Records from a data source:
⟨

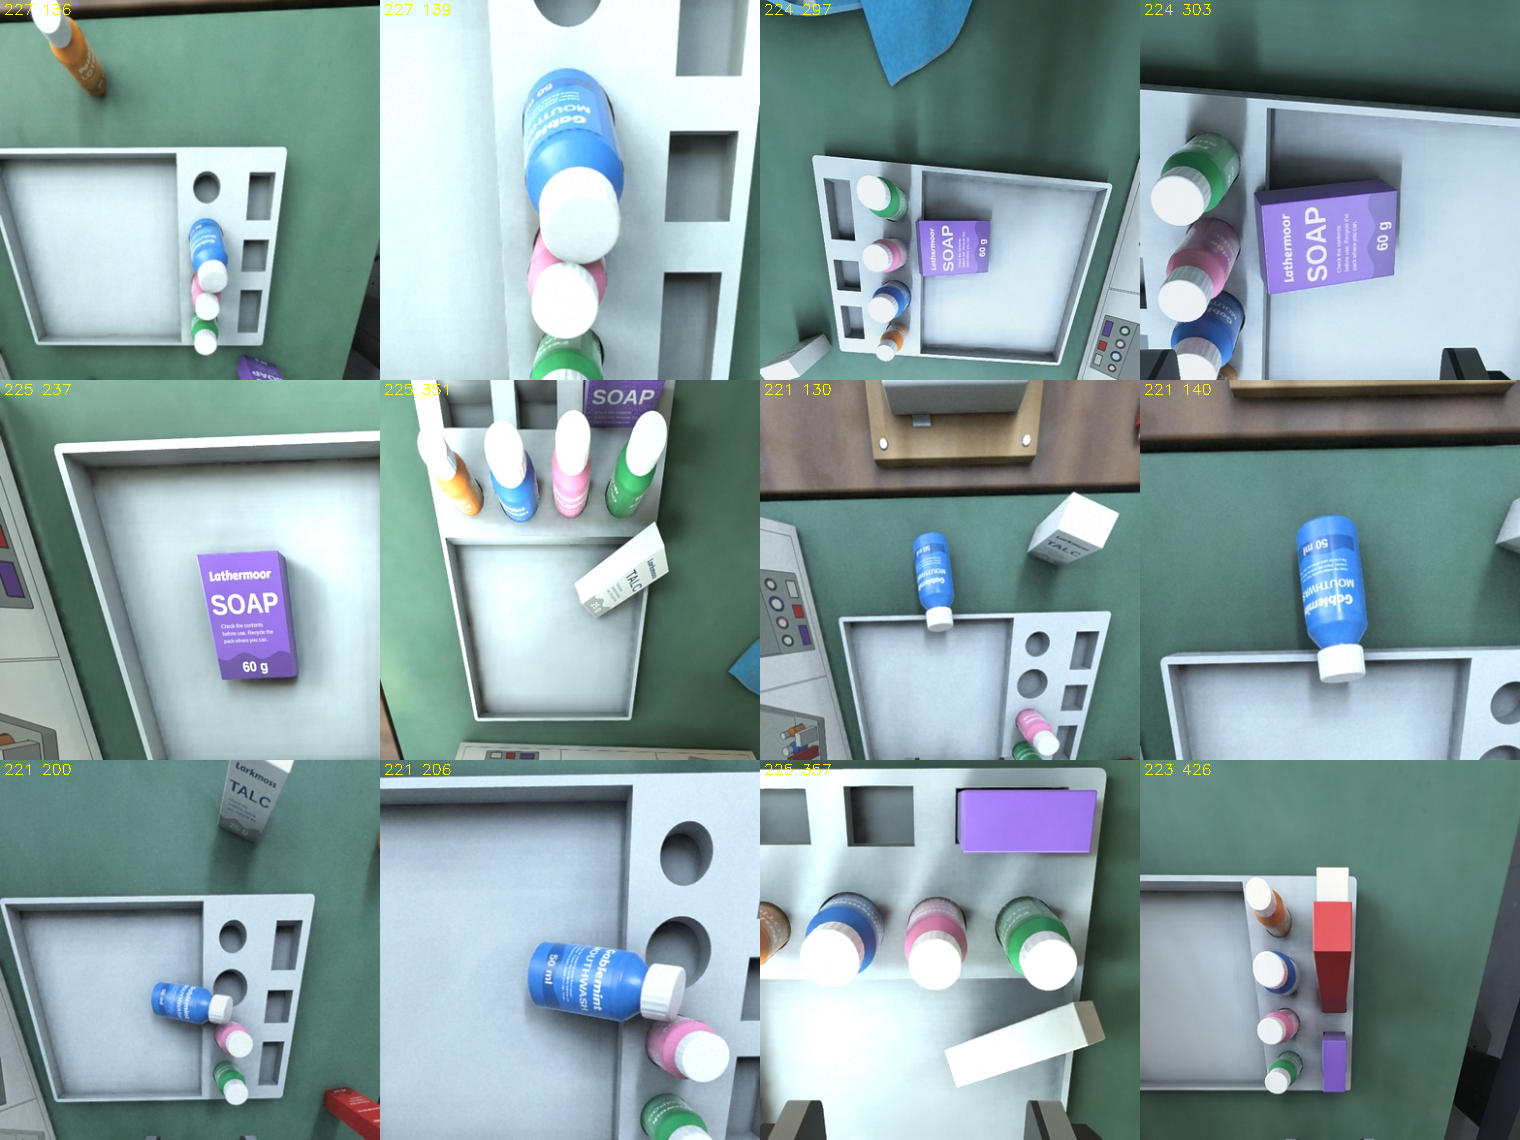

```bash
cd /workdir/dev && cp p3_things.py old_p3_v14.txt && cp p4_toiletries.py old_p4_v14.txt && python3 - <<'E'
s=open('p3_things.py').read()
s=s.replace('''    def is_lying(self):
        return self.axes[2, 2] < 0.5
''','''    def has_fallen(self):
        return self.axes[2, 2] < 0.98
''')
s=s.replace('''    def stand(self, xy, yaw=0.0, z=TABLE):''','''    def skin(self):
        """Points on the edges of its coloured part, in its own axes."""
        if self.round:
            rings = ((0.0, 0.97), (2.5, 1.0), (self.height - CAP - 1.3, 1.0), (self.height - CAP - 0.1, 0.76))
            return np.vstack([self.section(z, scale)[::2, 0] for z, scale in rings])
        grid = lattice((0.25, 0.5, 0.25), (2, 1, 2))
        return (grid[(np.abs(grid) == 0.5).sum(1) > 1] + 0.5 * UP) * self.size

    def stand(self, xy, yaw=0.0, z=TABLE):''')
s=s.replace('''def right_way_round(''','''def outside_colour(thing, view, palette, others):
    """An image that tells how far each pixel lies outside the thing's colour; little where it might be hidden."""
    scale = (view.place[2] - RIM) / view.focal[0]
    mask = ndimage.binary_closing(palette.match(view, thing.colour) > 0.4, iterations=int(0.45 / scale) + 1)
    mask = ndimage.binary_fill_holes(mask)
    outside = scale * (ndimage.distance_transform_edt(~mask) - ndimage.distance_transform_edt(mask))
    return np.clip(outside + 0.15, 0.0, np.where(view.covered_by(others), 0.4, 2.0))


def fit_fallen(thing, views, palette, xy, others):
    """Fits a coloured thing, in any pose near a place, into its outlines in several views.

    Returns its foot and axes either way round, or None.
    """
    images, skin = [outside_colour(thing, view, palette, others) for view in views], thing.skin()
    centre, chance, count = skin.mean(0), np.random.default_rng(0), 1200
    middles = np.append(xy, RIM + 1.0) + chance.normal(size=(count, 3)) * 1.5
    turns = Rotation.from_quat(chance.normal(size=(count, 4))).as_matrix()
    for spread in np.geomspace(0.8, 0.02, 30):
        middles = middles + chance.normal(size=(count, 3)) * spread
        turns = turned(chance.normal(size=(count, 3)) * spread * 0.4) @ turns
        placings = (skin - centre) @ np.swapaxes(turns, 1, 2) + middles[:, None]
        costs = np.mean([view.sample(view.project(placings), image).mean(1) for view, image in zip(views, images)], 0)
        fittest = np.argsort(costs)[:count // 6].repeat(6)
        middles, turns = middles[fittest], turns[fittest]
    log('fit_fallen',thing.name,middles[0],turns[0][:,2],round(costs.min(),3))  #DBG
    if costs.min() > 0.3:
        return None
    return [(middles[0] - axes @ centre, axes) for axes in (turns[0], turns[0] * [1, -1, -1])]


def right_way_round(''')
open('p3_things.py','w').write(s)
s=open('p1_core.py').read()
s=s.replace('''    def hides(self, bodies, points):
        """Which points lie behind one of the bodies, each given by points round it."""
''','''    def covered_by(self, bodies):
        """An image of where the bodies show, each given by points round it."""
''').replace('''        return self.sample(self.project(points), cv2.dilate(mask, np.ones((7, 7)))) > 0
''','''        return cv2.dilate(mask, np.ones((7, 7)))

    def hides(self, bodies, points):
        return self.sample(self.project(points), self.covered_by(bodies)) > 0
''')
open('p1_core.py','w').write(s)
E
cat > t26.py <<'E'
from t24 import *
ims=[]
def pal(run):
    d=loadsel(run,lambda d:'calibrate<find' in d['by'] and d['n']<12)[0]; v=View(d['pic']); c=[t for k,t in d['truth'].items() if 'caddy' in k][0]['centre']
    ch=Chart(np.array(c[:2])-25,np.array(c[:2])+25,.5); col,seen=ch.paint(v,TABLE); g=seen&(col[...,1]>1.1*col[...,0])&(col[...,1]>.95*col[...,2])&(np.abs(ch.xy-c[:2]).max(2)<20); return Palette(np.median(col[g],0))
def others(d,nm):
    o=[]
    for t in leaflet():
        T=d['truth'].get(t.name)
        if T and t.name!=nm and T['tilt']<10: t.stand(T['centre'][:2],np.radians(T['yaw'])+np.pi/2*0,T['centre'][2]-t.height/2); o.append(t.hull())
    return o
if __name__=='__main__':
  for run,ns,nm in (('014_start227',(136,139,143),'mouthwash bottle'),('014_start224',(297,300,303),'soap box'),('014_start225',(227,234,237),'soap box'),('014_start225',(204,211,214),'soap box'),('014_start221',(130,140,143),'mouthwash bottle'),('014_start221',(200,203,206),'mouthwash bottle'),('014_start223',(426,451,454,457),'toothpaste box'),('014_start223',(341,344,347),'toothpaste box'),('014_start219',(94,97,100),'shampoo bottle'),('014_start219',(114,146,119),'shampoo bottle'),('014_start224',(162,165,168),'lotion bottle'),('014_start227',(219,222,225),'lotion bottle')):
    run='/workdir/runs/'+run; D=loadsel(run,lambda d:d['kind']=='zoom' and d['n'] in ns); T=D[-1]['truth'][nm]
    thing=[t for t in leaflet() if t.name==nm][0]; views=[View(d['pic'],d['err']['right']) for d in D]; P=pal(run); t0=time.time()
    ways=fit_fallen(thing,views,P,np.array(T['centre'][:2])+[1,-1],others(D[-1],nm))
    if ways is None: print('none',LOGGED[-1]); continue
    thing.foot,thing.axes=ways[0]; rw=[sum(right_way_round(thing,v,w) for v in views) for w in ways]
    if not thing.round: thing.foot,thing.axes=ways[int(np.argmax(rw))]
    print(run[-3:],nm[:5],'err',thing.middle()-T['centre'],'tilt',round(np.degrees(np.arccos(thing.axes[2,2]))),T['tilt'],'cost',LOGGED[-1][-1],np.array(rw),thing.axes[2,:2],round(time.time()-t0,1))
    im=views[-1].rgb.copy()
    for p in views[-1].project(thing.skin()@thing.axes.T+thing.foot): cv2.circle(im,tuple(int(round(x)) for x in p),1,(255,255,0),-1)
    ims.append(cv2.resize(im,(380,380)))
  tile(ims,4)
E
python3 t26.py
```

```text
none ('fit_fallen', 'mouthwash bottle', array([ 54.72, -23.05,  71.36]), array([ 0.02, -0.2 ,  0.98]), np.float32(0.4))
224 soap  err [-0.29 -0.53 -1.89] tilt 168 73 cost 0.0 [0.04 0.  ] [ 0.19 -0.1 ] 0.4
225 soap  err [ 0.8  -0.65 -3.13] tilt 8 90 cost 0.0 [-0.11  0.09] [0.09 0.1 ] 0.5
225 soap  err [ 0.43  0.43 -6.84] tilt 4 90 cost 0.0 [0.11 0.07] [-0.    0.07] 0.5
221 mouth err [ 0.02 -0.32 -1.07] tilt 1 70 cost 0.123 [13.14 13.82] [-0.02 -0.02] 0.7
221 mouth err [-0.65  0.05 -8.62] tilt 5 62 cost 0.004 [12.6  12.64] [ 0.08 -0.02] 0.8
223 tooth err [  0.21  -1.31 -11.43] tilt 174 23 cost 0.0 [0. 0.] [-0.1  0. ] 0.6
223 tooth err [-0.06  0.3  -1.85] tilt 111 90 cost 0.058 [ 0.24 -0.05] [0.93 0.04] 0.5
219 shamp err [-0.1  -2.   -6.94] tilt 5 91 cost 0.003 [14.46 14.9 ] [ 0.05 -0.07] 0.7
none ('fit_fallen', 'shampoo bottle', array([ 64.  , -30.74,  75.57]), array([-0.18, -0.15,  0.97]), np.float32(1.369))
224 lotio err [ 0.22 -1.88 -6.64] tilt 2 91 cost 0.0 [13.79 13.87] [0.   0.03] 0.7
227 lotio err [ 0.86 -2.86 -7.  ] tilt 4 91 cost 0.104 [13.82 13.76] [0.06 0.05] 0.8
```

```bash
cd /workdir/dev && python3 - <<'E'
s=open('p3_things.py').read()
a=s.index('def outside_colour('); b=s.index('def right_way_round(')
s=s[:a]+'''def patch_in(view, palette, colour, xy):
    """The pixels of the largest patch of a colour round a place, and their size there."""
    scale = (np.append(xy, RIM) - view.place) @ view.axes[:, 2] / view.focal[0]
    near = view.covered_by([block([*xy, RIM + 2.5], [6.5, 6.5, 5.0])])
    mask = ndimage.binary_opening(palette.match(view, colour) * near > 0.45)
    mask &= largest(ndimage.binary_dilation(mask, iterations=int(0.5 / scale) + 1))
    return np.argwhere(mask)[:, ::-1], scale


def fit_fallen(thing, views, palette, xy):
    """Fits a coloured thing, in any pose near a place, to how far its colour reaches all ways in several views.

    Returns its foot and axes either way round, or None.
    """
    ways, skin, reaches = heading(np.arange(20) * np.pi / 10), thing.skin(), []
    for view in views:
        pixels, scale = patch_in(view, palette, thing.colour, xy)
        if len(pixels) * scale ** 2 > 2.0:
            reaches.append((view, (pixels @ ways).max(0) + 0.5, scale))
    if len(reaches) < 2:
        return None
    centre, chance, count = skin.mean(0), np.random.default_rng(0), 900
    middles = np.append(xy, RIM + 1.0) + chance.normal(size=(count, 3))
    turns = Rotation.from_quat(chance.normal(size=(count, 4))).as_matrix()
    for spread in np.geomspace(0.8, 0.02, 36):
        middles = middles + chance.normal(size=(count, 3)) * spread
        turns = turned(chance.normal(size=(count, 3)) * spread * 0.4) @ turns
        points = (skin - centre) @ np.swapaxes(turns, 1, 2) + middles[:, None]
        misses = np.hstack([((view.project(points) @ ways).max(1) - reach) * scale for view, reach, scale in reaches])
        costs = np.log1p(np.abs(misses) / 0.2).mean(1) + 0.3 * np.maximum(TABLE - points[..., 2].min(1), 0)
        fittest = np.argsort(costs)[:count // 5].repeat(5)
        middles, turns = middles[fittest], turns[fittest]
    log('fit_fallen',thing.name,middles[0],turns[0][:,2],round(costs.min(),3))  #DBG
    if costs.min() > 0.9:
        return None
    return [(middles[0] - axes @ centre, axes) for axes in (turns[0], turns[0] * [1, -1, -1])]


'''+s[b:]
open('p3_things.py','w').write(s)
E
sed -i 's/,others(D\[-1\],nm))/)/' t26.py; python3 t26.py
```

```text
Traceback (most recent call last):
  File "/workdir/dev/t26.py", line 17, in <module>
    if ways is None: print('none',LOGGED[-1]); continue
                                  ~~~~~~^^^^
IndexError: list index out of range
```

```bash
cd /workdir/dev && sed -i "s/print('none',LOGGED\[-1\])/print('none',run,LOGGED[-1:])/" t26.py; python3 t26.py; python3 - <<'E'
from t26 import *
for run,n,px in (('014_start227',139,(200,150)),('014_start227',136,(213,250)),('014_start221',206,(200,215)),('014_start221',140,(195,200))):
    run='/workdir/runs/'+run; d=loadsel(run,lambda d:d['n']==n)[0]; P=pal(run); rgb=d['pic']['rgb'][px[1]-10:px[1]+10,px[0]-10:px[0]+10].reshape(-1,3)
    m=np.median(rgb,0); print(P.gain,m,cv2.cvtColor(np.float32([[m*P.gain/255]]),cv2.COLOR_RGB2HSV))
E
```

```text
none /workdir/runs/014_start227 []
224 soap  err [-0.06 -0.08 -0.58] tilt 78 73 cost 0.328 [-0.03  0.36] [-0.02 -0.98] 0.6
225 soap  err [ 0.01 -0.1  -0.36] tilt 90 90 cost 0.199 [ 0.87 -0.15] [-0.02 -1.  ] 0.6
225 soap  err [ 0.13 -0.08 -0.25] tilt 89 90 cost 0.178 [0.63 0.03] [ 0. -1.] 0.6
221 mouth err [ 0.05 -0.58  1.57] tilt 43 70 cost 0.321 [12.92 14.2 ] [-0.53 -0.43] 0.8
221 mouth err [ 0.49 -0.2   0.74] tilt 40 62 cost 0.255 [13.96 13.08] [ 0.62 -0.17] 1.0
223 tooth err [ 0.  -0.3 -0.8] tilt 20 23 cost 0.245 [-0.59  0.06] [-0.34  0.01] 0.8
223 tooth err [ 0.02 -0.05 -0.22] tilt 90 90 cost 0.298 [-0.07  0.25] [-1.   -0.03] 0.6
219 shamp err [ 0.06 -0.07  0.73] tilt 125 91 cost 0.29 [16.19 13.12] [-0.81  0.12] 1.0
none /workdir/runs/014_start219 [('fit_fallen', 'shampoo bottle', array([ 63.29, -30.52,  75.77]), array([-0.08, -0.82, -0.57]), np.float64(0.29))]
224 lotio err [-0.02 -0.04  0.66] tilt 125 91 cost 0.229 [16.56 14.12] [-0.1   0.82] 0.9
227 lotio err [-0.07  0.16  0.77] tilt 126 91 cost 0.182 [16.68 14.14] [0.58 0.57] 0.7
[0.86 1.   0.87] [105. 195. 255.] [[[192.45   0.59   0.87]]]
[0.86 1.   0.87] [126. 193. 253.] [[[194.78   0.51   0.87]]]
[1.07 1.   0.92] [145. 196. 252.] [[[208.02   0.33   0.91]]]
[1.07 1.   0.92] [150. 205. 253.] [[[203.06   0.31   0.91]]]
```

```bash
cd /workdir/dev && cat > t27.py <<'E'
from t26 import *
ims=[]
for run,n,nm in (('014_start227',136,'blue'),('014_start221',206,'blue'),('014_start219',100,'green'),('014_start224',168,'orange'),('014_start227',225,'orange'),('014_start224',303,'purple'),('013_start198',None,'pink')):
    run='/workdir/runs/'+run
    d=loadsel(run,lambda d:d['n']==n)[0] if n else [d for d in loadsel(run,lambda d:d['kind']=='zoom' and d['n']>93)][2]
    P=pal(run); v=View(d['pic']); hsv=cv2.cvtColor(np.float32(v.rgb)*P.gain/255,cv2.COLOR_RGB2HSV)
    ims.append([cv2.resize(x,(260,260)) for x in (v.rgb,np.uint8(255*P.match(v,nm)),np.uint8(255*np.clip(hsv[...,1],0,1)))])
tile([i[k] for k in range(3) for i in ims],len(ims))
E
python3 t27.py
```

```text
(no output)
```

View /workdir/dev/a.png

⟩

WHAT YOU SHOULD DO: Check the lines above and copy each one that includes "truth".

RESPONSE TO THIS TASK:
    d=loadsel(run,lambda d:'calibrate<find' in d['by'] and d['n']<12)[0]; v=View(d['pic']); c=[t for k,t in d['truth'].items() if 'caddy' in k][0]['centre']
        T=d['truth'].get(t.name)
    run='/workdir/runs/'+run; D=loadsel(run,lambda d:d['kind']=='zoom' and d['n'] in ns); T=D[-1]['truth'][nm]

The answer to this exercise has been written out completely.